![]() |
PRESS RELEASEOffice of Missouri State
Treasurer |
JEFFERSON CITY – A 10-month effort by Missouri Treasurer Sarah Steelman to ensure Missouri’s tax dollars are not invested in companies or countries that are tied to terrorism has resulted in stronger polices and national media attention on her efforts to address the problem.
On Tuesday, Steelman served as a panelist on CNBC’s “On the Money” program, which focused on American, European and Asian companies that invest in Iran – a nation sanctioned by the U. S. as a state sponsor of terrorism. The program was hosted by Dylan Ratigan. Also appearing were Roger W. Robinson, Jr., president and CEO of Conflict Securities Advisory Group, and Kenneth Timmerman, author of Showdown With Iran.
“This is a huge problem facing every public investment fund in the nation,” Steelman said. “We should not be investing money in companies or countries that are supporting terror, placing both these investments and our citizens at risk.”
In the United States, approximately $3 trillion is held in public pension funds. These funds are invested in diverse and complex portfolios to balance risk and return. As much as one-fourth of these funds are placed in international or multinational companies that operate outside the restrictions of U.S. law.
No American company or citizen can legally have direct equity ties with Iran, or any other foreign nation sanctioned by the U. S. for sponsoring terrorism. The penalty for doing so is $100,000 in fines and up to 10 years in prison. Yet, international companies, multinational companies and even foreign subsidiaries of U. S. companies are not subject to those restrictions.
When asked about Halliburton, Steelman said “I don’t care if its Halliburton or any other company, if they are directly supporting terrorism or doing business with a sanctioned nation, we should not be investing in that company.”

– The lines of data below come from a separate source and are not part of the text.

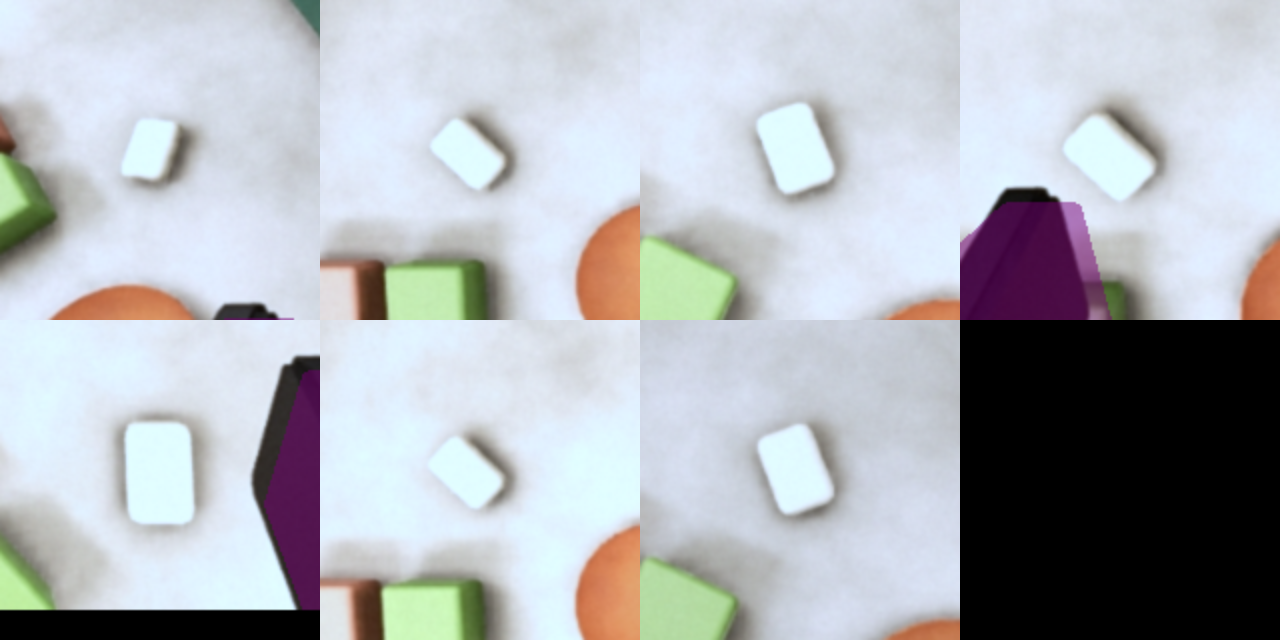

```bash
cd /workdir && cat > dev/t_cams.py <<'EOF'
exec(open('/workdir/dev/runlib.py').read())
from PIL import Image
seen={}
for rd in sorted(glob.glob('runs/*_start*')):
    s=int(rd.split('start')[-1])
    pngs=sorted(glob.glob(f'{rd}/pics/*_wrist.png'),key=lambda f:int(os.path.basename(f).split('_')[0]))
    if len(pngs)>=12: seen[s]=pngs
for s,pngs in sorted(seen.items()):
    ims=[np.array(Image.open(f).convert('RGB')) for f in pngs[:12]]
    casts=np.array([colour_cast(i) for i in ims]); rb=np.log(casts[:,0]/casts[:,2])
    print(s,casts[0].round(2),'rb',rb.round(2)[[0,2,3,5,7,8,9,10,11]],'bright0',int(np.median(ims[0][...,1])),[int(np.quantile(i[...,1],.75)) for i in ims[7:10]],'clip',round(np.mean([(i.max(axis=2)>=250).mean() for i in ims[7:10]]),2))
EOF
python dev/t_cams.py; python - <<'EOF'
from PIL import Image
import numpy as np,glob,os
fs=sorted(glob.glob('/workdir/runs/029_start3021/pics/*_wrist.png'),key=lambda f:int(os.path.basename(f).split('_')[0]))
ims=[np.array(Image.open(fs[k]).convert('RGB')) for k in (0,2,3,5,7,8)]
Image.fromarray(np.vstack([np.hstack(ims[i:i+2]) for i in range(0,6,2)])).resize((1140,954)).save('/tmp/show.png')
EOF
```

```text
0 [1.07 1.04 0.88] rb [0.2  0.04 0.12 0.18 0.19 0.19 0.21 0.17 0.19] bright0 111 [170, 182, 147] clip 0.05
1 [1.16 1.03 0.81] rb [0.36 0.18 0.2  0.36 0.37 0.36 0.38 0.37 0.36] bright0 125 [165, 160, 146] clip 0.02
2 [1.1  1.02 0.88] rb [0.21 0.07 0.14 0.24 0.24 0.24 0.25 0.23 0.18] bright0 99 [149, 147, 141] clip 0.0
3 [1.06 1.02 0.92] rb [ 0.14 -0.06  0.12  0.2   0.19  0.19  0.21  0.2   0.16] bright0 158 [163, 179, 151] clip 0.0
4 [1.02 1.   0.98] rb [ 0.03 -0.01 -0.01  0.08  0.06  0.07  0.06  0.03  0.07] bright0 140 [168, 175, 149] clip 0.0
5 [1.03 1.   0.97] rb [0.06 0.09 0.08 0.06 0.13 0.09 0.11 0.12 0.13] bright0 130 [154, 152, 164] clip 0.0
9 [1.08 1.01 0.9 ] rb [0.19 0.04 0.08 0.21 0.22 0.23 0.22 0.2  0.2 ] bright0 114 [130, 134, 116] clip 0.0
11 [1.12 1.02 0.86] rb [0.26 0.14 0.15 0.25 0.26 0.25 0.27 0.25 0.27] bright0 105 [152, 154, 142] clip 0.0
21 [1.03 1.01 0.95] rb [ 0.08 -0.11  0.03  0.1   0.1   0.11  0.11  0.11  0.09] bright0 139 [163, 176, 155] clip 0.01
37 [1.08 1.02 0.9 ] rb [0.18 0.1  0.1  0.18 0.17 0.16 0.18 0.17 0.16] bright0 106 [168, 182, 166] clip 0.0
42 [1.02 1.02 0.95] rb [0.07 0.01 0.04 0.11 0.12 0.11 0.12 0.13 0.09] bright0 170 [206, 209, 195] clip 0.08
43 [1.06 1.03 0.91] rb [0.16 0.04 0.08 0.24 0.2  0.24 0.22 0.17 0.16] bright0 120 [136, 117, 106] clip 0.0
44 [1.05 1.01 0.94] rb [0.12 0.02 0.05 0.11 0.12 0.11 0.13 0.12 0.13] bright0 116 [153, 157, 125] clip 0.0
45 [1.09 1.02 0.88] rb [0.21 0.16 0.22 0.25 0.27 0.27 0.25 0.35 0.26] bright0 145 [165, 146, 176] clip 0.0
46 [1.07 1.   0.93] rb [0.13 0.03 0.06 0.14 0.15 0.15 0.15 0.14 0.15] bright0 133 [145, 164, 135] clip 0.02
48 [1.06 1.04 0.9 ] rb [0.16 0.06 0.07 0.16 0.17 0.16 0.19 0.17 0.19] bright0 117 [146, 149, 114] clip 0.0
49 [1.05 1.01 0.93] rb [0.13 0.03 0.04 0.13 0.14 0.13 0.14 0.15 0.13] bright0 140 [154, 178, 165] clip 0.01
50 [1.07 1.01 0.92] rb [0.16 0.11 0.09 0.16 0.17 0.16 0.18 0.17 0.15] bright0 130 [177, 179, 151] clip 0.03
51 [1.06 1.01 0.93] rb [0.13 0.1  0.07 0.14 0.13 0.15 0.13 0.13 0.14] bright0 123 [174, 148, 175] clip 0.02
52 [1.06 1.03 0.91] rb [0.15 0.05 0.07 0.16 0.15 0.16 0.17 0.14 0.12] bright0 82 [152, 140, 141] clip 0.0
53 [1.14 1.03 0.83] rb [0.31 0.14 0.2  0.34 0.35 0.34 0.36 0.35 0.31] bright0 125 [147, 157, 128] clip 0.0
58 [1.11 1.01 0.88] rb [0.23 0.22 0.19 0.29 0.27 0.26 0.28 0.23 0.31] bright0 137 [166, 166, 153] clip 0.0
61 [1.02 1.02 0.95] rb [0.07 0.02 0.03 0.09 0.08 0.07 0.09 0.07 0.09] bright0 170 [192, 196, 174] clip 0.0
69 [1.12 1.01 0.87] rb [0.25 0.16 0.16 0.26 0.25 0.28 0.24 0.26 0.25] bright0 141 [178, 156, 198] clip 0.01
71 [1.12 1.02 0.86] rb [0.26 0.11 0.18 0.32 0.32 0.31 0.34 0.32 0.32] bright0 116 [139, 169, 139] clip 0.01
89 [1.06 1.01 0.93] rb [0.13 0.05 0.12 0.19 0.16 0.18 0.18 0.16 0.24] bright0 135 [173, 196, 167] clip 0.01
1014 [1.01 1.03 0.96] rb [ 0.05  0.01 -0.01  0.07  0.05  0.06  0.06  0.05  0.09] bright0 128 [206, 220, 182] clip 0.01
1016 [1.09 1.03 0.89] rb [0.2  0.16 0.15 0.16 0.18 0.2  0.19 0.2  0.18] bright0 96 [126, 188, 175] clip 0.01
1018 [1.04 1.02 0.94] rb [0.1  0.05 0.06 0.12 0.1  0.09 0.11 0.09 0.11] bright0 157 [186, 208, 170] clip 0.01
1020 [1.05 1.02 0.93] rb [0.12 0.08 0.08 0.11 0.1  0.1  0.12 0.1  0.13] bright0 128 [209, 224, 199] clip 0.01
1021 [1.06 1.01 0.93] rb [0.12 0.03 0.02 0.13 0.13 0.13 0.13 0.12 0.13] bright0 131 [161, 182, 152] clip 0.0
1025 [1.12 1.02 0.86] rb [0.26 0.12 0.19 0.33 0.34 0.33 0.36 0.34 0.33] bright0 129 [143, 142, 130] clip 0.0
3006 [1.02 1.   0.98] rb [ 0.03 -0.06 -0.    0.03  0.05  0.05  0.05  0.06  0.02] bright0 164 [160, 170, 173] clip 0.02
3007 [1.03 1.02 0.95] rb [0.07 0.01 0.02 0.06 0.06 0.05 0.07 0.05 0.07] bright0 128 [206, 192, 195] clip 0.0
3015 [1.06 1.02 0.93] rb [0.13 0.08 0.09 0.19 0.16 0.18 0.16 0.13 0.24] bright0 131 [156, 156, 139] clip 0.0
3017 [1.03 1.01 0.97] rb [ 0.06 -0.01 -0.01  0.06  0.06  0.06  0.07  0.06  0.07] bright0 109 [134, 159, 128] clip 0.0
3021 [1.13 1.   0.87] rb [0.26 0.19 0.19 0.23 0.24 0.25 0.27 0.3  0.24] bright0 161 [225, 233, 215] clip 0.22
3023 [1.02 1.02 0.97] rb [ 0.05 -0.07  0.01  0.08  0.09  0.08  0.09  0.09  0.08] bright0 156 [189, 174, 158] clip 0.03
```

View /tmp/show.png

In January, Steelman reviewed the Treasury’s investment policies and replaced Missouri’s top broker-dealer for repurchase agreements. That firm was owned by BNP, the French bank that managed the corrupt Iraqi oil-for-food program. BNP was also engaged in helping raise billions in loans for Iran and has had employees in Tehran for many years.
“It was completely unacceptable for our state to have as its top broker-dealer a firm owned by a bank that was raising billions for a nation that is sanctioned as a state sponsor of terrorism,” Steelman said. “One small policy change stopped that, and achieved a higher yield on this type of investment with other brokers.”
Steelman then began a comprehensive review of both investments placed by her office and by the Missouri State Employee’s Retirement System, MOSERS, on which she serves as a member of the board of trustees.
“Like most states, MOSERS had a policy that prohibited investments in companies listed by the U. S. as sponsors of terrorism,” Steelman said. “But federal lists contain only bogus charities and front companies no state would invest in. Other federal agencies, such as the SEC, note that federal law does not allow them to give investment advice to states or other public investors.
Last month, after extensive debate and research, the MOSERS board unanimously adopted a multiple-level screening process that uses existing staff and outside research companies to screen the investments to ensure they aren’t linked to countries or companies tied to terrorist activities. The process also requires due diligence research to now include any exposure the investments may face from terrorism-related risks.
“The new policy and process gives us the tools we need to make the best possible investment decisions,” Steelman said. “It empowers us to protect both our investments and our citizens against global security risks tied to terrorists and rogue states.”
Steelman noted that this policy pertains to MOSERS’ directly held investments – stocks that can be directly sold as individual holdings. Yet public dollars in MOSERS, the State and other public pension systems in Missouri are also invested in commingled funds that contain hundreds of different companies. Structured in much the same way as a mutual fund, commingled funds present a much greater challenge because a pro-rata share of the entire fund – not just a single stock – is held by each investor, making it more difficult to identify and divest individual companies tied to sanctioned nations or companies involved in terrorism.
To address the added challenge of public investments in commingled funds, Steelman has requested bids from different fund managers to offer commingled funds to the Missouri Investment Trust that are prescreened against any companies tied to terror. No state has yet done this, but Steelman says she believes Wall Street will respond if the demand for a terror-safe fund exists among public investors in the United States.
“I am confident the highly competitive investor market will quickly realize the appeal a terror-safe index fund would have for states, local governments and other investors,” Steelman said. “Such a fund would have tremendous appeal for public investors who want to ensure the share value of their pension funds or portfolios are not as risk by foreign investments tied to terrorist groups or sanctioned nations.”
Responses to the request for proposal for terror-safe international equity funds are due to the Missouri Treasurer’s Office by Nov. 7.
“Managing these funds requires making investment decisions to protect the citizens, protect the investment and protect the investment return,” Steelman said. “This means we must make sure the investments aren’t jeopardized by the threat terrorism poses to share value.”